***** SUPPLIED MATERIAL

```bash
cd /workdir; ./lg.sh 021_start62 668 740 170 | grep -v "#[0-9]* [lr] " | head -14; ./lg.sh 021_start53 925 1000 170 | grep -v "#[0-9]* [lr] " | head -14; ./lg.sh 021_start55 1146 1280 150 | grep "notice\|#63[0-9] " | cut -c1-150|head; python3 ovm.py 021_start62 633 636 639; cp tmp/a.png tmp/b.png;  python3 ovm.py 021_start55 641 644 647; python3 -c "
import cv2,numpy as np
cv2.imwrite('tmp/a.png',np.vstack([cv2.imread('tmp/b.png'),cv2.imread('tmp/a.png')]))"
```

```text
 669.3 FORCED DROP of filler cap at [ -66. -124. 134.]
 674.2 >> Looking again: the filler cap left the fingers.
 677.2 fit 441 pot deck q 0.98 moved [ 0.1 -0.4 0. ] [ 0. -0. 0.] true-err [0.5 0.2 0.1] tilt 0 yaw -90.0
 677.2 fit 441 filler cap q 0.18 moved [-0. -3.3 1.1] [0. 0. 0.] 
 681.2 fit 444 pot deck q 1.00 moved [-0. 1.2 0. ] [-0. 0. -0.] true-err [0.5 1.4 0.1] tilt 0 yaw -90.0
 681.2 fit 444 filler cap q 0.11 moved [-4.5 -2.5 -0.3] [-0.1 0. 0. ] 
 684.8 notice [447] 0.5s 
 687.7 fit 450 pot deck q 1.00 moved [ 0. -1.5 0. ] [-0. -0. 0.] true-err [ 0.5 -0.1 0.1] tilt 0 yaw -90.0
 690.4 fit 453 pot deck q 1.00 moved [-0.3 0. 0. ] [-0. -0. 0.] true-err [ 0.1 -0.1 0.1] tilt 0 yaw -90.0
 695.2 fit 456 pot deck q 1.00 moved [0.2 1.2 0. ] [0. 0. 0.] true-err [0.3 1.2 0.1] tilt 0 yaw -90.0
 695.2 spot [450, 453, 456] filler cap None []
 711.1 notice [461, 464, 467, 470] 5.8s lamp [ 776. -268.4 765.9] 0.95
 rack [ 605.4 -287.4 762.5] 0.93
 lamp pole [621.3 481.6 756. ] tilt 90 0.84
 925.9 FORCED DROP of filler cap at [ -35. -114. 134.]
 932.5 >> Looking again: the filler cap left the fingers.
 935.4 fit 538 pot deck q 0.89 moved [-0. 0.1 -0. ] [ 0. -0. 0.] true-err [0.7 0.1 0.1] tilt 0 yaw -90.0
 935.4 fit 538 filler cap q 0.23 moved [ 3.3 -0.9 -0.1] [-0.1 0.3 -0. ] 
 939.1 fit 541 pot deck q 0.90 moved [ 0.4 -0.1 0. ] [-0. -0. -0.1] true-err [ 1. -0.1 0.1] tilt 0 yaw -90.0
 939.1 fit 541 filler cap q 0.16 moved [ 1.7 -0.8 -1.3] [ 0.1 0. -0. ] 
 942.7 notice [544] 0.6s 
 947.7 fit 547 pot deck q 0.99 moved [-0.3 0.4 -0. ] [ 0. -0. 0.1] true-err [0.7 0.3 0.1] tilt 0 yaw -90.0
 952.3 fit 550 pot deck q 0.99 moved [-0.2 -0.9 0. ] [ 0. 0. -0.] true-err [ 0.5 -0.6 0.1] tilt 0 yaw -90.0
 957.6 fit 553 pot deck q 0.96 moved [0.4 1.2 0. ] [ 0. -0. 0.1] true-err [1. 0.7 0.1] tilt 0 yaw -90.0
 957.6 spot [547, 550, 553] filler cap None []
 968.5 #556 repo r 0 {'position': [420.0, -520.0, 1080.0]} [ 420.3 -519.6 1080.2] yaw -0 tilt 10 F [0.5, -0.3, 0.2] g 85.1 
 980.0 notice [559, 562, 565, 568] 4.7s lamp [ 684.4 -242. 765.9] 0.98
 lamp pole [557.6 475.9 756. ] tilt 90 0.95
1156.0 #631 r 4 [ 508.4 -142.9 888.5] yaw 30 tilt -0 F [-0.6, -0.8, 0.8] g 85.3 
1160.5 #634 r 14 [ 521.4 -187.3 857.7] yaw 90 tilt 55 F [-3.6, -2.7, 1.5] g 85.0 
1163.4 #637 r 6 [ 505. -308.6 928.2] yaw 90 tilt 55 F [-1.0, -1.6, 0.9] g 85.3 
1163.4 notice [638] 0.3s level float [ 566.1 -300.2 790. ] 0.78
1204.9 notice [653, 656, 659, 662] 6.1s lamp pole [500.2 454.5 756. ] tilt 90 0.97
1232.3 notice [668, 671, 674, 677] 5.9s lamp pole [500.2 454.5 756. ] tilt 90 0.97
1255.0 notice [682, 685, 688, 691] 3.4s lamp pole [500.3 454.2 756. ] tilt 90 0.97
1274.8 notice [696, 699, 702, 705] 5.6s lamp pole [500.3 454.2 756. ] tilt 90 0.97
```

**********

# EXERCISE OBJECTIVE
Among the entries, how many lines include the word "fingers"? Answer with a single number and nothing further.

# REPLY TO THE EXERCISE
2